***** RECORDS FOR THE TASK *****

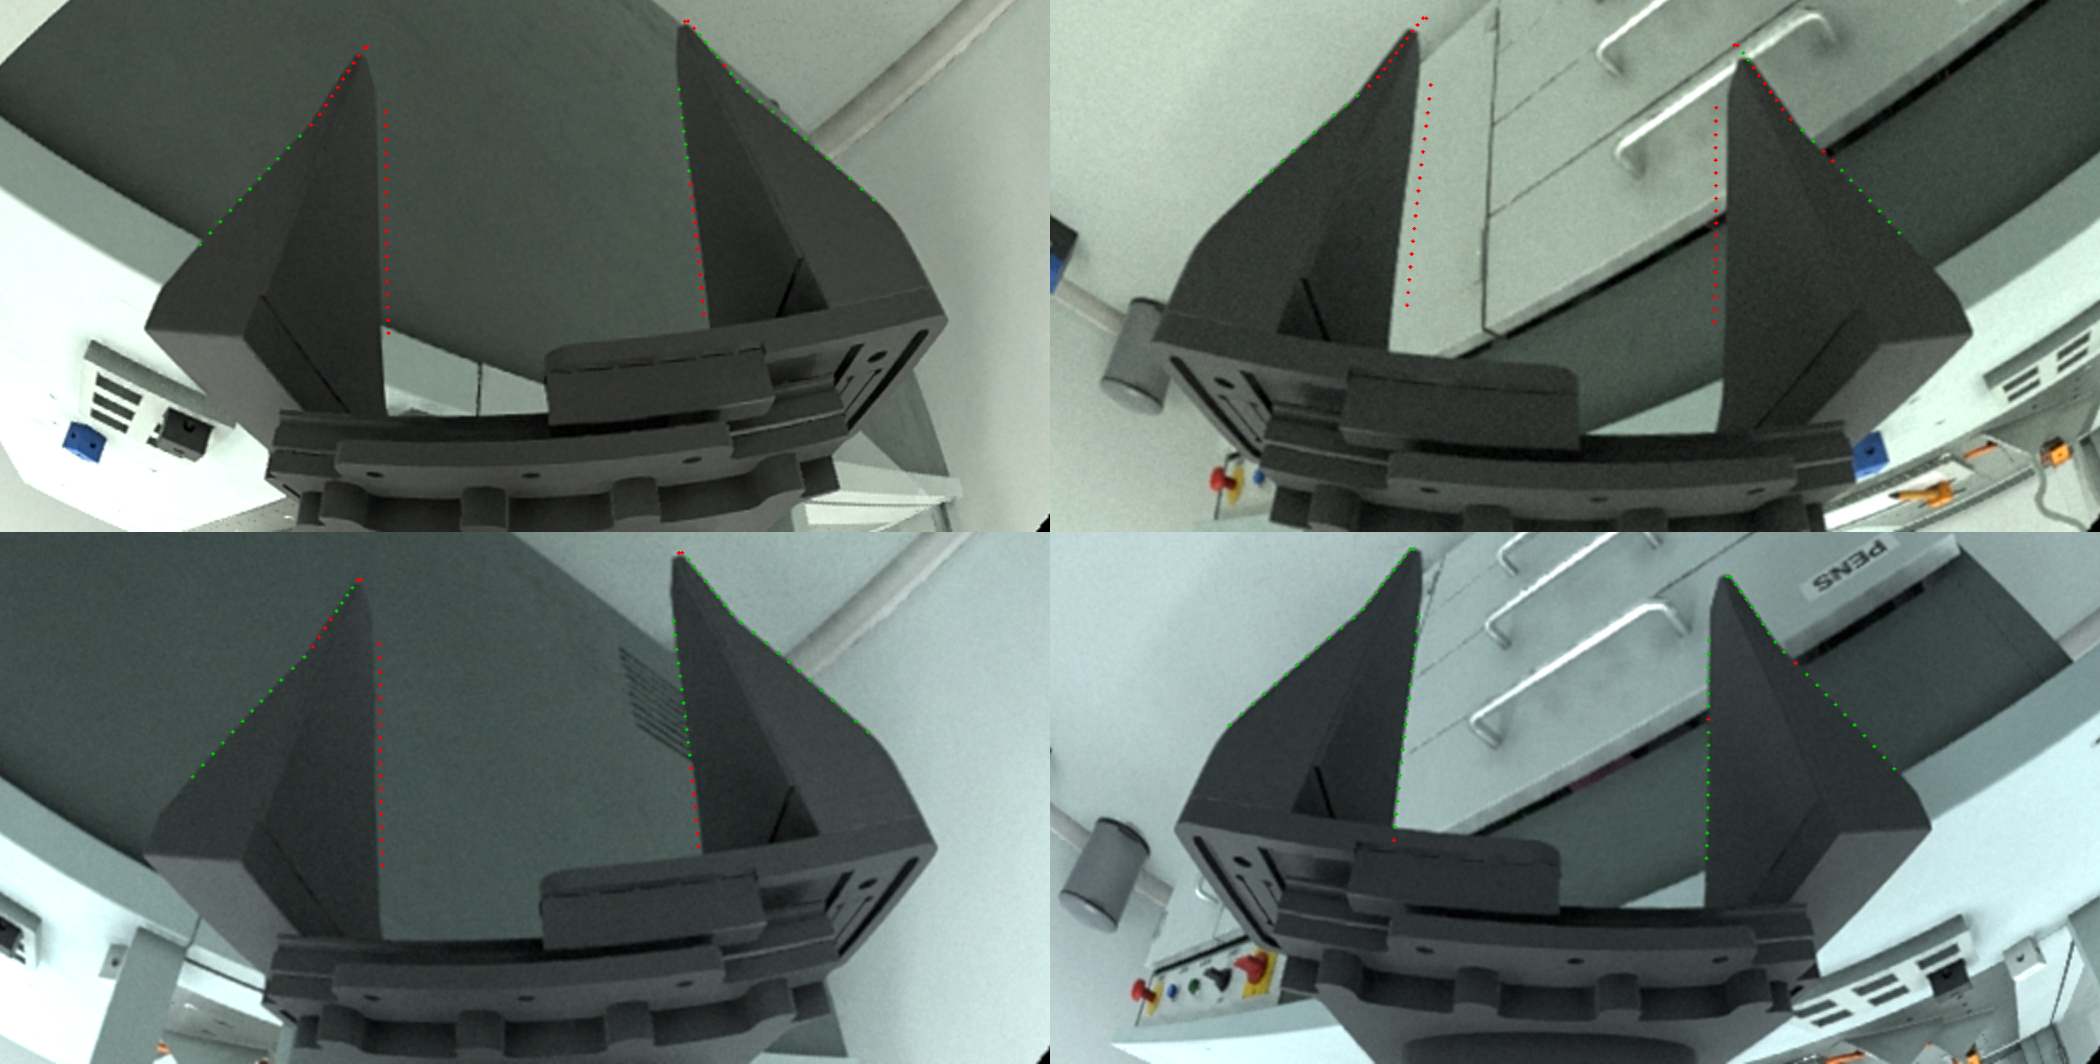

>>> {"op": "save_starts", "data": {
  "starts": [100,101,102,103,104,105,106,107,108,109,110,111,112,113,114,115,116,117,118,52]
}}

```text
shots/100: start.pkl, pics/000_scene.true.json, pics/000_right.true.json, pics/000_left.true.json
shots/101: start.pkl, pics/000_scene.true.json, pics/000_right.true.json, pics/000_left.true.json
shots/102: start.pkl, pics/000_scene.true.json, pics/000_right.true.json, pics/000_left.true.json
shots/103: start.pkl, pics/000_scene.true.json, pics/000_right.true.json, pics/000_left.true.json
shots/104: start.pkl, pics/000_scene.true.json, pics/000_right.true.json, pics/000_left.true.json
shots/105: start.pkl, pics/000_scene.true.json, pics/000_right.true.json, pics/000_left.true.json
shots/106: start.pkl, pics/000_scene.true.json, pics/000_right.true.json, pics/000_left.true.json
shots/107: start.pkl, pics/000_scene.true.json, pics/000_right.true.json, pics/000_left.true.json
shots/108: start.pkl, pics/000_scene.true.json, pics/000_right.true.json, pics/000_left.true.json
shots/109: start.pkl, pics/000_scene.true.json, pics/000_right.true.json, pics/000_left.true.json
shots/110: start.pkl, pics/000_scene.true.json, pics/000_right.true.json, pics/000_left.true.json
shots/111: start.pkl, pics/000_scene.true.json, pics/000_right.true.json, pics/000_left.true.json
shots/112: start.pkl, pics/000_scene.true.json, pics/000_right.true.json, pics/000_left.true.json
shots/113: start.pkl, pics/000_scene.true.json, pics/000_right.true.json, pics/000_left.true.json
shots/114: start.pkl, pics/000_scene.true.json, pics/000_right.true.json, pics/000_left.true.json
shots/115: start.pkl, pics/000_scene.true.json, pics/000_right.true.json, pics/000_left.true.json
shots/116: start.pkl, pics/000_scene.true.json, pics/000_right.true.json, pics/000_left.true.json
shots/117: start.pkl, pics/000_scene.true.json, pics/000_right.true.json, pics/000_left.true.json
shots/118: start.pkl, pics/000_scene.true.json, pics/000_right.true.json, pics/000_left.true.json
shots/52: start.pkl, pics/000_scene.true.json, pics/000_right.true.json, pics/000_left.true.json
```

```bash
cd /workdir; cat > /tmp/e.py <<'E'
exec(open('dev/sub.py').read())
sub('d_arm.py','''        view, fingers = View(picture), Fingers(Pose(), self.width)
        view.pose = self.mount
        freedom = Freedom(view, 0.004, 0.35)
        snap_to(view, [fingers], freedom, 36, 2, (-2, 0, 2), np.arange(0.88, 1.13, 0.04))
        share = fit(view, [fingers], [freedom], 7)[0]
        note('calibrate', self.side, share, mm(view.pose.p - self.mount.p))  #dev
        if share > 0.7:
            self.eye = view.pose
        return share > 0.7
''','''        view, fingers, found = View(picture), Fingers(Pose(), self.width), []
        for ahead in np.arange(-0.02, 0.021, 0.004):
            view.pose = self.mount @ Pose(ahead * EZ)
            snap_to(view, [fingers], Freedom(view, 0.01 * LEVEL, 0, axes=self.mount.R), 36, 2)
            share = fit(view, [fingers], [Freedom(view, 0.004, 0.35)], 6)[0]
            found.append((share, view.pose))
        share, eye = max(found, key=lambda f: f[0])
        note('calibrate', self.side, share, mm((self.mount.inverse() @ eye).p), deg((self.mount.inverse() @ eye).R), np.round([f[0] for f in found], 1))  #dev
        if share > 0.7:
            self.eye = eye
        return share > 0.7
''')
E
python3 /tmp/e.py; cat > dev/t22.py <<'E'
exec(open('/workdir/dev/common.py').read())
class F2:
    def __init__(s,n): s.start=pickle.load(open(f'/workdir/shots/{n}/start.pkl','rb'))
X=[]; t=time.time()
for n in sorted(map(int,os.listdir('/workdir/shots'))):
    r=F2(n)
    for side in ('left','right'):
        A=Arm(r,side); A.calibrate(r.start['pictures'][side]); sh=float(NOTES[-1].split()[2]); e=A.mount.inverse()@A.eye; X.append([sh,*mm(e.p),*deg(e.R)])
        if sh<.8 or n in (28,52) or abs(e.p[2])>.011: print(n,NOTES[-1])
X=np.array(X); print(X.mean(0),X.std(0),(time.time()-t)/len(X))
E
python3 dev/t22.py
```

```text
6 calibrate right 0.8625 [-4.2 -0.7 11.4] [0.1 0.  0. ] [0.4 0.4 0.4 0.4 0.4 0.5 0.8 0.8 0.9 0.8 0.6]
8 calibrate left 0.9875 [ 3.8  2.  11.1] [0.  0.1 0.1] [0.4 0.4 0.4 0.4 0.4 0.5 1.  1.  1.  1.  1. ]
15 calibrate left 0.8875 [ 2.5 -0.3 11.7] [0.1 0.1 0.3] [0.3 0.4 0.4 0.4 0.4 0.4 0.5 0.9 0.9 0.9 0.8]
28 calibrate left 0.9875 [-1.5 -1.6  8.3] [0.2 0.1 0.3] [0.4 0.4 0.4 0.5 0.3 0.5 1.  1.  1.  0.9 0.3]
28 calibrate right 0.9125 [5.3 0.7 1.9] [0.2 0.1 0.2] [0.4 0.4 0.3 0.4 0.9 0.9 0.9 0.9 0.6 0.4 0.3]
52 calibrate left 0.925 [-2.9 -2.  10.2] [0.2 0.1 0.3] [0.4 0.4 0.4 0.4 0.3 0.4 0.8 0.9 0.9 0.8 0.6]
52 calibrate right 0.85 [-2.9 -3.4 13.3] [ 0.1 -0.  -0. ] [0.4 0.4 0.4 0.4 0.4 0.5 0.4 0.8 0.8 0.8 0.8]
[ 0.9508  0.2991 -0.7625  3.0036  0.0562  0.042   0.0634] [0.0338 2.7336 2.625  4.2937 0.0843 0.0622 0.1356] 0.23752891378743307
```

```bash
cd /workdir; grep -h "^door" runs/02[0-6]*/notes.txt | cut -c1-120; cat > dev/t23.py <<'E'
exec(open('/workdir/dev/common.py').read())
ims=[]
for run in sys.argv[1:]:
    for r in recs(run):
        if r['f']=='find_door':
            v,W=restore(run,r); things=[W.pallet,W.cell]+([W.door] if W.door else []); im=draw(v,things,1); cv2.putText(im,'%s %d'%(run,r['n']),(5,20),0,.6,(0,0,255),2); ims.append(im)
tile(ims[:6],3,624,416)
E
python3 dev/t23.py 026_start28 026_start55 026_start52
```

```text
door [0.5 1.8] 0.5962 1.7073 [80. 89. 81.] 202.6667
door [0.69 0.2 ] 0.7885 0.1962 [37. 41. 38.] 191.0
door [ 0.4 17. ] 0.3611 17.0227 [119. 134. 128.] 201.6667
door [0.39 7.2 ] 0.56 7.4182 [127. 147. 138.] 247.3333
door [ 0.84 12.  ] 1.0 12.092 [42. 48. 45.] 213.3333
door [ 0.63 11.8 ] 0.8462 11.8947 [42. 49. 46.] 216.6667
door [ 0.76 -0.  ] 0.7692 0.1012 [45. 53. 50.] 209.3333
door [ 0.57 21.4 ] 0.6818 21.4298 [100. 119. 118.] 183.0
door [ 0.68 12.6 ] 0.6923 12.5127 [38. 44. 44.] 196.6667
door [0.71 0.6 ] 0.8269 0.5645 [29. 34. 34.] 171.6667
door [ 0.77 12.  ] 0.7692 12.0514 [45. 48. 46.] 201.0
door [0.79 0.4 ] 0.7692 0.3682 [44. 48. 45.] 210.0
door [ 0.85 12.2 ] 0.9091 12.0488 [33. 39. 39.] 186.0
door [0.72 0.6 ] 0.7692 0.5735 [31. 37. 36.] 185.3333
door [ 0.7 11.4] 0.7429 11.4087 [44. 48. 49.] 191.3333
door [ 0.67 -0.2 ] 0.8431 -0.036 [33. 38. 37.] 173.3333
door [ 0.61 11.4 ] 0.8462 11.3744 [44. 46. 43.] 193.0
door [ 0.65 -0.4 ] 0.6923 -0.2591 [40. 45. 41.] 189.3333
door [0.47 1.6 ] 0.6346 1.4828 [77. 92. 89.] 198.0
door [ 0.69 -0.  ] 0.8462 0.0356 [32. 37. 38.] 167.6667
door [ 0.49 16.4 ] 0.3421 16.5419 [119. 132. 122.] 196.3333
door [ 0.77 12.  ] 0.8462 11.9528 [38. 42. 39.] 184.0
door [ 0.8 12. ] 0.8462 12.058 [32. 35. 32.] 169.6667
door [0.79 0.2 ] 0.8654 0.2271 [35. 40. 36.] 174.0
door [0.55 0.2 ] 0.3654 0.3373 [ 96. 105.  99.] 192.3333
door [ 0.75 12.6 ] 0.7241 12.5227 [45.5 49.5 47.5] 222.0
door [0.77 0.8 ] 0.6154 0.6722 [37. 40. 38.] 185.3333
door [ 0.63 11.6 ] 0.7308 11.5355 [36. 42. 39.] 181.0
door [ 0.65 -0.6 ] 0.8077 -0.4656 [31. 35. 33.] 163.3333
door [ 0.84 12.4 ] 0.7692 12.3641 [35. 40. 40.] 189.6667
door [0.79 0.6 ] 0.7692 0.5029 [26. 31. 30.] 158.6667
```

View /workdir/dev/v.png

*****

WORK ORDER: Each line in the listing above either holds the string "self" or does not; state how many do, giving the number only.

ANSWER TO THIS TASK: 9